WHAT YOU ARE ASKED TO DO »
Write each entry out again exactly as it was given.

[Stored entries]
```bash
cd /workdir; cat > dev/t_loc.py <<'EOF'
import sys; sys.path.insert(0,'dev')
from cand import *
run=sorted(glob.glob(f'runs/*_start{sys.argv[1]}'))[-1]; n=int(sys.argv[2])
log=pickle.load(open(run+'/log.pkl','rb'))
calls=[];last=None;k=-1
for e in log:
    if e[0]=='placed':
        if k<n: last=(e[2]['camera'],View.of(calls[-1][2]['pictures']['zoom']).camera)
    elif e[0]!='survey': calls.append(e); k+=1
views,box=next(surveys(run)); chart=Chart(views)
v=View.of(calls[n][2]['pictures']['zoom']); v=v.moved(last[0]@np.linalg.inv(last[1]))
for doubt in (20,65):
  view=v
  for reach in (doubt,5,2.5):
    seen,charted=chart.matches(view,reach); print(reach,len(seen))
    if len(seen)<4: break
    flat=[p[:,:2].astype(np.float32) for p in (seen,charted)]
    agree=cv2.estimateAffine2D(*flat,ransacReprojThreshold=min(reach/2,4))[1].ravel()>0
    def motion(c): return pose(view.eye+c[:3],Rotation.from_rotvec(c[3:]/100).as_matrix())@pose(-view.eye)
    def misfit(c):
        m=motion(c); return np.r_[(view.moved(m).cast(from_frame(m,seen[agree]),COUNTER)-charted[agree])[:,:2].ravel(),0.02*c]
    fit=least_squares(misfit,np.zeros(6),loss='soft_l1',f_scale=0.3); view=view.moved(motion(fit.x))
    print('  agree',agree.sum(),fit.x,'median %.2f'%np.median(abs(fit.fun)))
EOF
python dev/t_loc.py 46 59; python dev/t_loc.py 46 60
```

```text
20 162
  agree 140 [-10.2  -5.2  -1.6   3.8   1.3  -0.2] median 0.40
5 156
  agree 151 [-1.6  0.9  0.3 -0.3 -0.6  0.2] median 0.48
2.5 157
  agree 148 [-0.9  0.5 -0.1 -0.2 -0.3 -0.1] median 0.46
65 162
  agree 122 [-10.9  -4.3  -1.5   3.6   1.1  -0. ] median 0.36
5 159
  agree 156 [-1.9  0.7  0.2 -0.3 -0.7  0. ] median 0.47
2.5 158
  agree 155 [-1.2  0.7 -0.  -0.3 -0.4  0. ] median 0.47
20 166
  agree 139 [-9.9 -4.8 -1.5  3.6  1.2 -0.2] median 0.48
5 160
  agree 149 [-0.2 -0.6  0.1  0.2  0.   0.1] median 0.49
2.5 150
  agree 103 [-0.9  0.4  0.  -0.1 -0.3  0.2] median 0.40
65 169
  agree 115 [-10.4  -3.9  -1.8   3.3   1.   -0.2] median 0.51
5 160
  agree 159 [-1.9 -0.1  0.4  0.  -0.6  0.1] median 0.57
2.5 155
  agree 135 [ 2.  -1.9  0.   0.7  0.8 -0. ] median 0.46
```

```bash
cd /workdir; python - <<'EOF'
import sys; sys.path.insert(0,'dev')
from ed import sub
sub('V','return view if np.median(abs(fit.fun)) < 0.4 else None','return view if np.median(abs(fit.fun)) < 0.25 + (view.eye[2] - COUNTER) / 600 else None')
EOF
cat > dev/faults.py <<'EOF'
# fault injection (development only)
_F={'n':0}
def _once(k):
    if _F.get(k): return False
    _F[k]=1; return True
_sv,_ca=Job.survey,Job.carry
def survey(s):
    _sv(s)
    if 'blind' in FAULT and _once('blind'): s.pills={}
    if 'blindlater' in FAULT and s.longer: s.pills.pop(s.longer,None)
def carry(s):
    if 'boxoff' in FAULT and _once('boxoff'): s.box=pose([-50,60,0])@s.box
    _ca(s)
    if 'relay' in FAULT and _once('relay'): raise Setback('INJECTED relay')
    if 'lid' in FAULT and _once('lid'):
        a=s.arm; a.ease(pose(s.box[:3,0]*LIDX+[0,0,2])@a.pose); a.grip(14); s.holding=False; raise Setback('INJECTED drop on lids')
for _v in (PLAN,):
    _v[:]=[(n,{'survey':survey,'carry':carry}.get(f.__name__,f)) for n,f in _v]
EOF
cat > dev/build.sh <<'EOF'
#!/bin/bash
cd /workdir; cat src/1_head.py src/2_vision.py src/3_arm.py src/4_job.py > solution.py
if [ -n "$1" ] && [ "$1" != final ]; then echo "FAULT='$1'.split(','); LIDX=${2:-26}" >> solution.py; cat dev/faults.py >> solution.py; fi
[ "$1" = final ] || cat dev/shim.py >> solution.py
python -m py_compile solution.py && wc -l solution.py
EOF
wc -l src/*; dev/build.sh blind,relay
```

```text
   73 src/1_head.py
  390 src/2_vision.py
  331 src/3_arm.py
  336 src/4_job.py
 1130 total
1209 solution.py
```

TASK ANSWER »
```bash
cd /workdir; cat > dev/t_loc.py <<'EOF'
import sys; sys.path.insert(0,'dev')
from cand import *
run=sorted(glob.glob(f'runs/*_start{sys.argv[1]}'))[-1]; n=int(sys.argv[2])
log=pickle.load(open(run+'/log.pkl','rb'))
calls=[];last=None;k=-1
for e in log:
    if e[0]=='placed':
        if k<n: last=(e[2]['camera'],View.of(calls[-1][2]['pictures']['zoom']).camera)
    elif e[0]!='survey': calls.append(e); k+=1
views,box=next(surveys(run)); chart=Chart(views)
v=View.of(calls[n][2]['pictures']['zoom']); v=v.moved(last[0]@np.linalg.inv(last[1]))
for doubt in (20,65):
  view=v
  for reach in (doubt,5,2.5):
    seen,charted=chart.matches(view,reach); print(reach,len(seen))
    if len(seen)<4: break
    flat=[p[:,:2].astype(np.float32) for p in (seen,charted)]
    agree=cv2.estimateAffine2D(*flat,ransacReprojThreshold=min(reach/2,4))[1].ravel()>0
    def motion(c): return pose(view.eye+c[:3],Rotation.from_rotvec(c[3:]/100).as_matrix())@pose(-view.eye)
    def misfit(c):
        m=motion(c); return np.r_[(view.moved(m).cast(from_frame(m,seen[agree]),COUNTER)-charted[agree])[:,:2].ravel(),0.02*c]
    fit=least_squares(misfit,np.zeros(6),loss='soft_l1',f_scale=0.3); view=view.moved(motion(fit.x))
    print('  agree',agree.sum(),fit.x,'median %.2f'%np.median(abs(fit.fun)))
EOF
python dev/t_loc.py 46 59; python dev/t_loc.py 46 60
```

```text
20 162
  agree 140 [-10.2  -5.2  -1.6   3.8   1.3  -0.2] median 0.40
5 156
  agree 151 [-1.6  0.9  0.3 -0.3 -0.6  0.2] median 0.48
2.5 157
  agree 148 [-0.9  0.5 -0.1 -0.2 -0.3 -0.1] median 0.46
65 162
  agree 122 [-10.9  -4.3  -1.5   3.6   1.1  -0. ] median 0.36
5 159
  agree 156 [-1.9  0.7  0.2 -0.3 -0.7  0. ] median 0.47
2.5 158
  agree 155 [-1.2  0.7 -0.  -0.3 -0.4  0. ] median 0.47
20 166
  agree 139 [-9.9 -4.8 -1.5  3.6  1.2 -0.2] median 0.48
5 160
  agree 149 [-0.2 -0.6  0.1  0.2  0.   0.1] median 0.49
2.5 150
  agree 103 [-0.9  0.4  0.  -0.1 -0.3  0.2] median 0.40
65 169
  agree 115 [-10.4  -3.9  -1.8   3.3   1.   -0.2] median 0.51
5 160
  agree 159 [-1.9 -0.1  0.4  0.  -0.6  0.1] median 0.57
2.5 155
  agree 135 [ 2.  -1.9  0.   0.7  0.8 -0. ] median 0.46
```

```bash
cd /workdir; python - <<'EOF'
import sys; sys.path.insert(0,'dev')
from ed import sub
sub('V','return view if np.median(abs(fit.fun)) < 0.4 else None','return view if np.median(abs(fit.fun)) < 0.25 + (view.eye[2] - COUNTER) / 600 else None')
EOF
cat > dev/faults.py <<'EOF'
# fault injection (development only)
_F={'n':0}
def _once(k):
    if _F.get(k): return False
    _F[k]=1; return True
_sv,_ca=Job.survey,Job.carry
def survey(s):
    _sv(s)
    if 'blind' in FAULT and _once('blind'): s.pills={}
    if 'blindlater' in FAULT and s.longer: s.pills.pop(s.longer,None)
def carry(s):
    if 'boxoff' in FAULT and _once('boxoff'): s.box=pose([-50,60,0])@s.box
    _ca(s)
    if 'relay' in FAULT and _once('relay'): raise Setback('INJECTED relay')
    if 'lid' in FAULT and _once('lid'):
        a=s.arm; a.ease(pose(s.box[:3,0]*LIDX+[0,0,2])@a.pose); a.grip(14); s.holding=False; raise Setback('INJECTED drop on lids')
for _v in (PLAN,):
    _v[:]=[(n,{'survey':survey,'carry':carry}.get(f.__name__,f)) for n,f in _v]
EOF
cat > dev/build.sh <<'EOF'
#!/bin/bash
cd /workdir; cat src/1_head.py src/2_vision.py src/3_arm.py src/4_job.py > solution.py
if [ -n "$1" ] && [ "$1" != final ]; then echo "FAULT='$1'.split(','); LIDX=${2:-26}" >> solution.py; cat dev/faults.py >> solution.py; fi
[ "$1" = final ] || cat dev/shim.py >> solution.py
python -m py_compile solution.py && wc -l solution.py
EOF
wc -l src/*; dev/build.sh blind,relay
```

```text
   73 src/1_head.py
  390 src/2_vision.py
  331 src/3_arm.py
  336 src/4_job.py
 1130 total
1209 solution.py
```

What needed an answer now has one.